Im Dienstleistungssektor – insbesondere in der Gastronomie – ging es vor allem darum, die Angestellten halten und entlöhnen zu können. Von Neueinstellungen konnte in einem solchen Arbeitsmarkt keine Rede sein. Im Verlauf des Sommers 2020 kam dann aber die Trendwende. Zwar verursachte die zweite Welle einen kleinen Einbruch, inzwischen steigt die Anzahl der offenen Stellen wieder kontinuierlich an.

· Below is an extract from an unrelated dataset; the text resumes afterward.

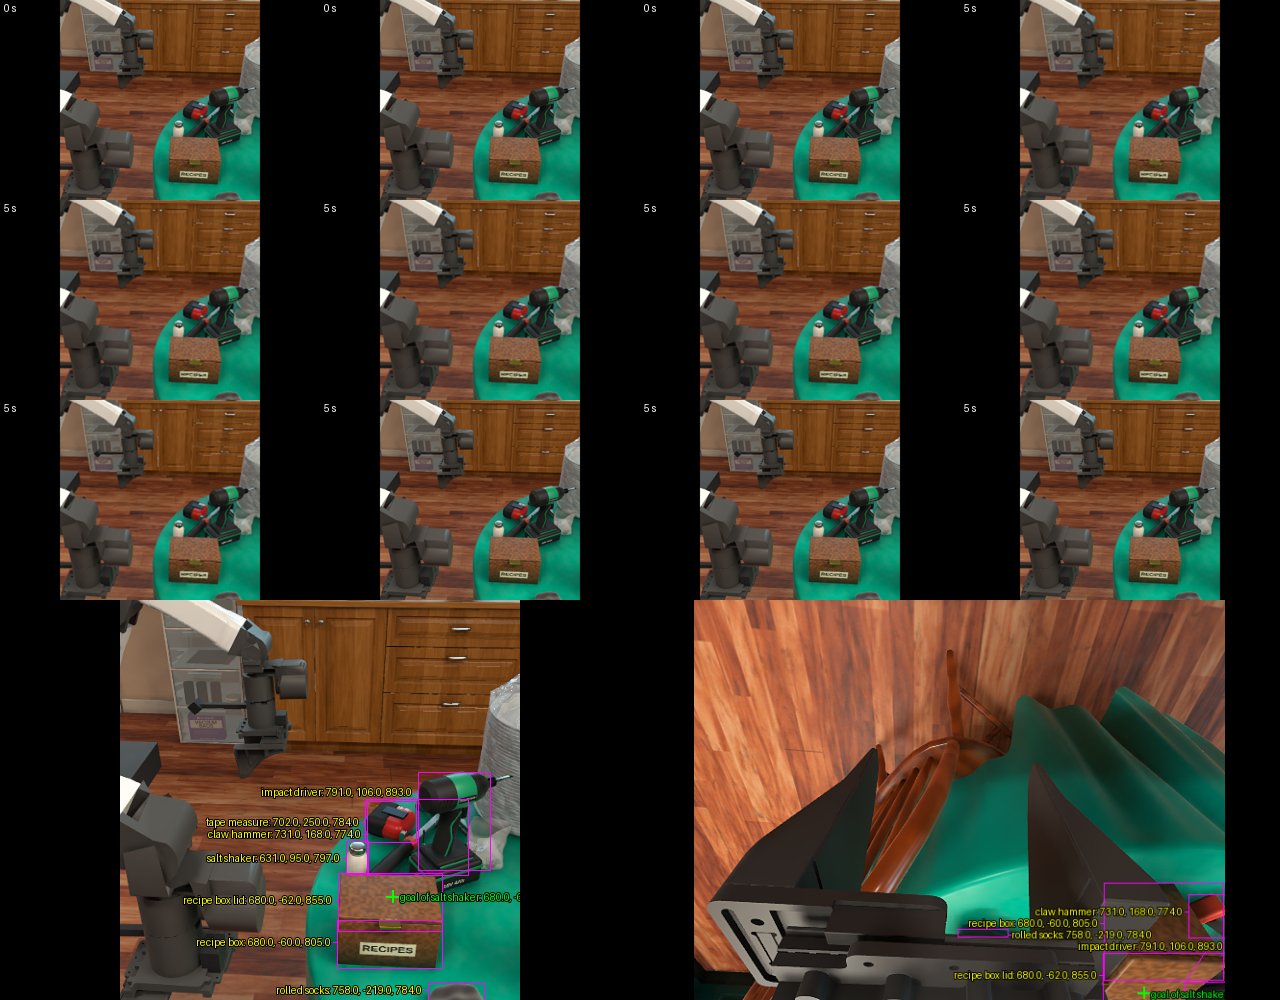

In einem Bereich scheint sich in den vergangenen Monaten bezüglich der offenen Stellen und den Stellensuchenden das Verhältnis nicht verändert zu haben: im Bereich der Fachkräfte. Gerade diejenigen Stellen mit spezialisierten und hohen die Anforderungen an die fachlichen Fähigkeiten potenzieller Mitarbeitenden konnten in den vergangenen Monaten nicht besser besetzt werden, als vor der Corona-Pandemie. Um die Fachkräfte zu finden und zu binden benötigen Unternehmen aktuell und in Zukunft eine zielgerichtete Ansprache und ein gutes Employer Branding.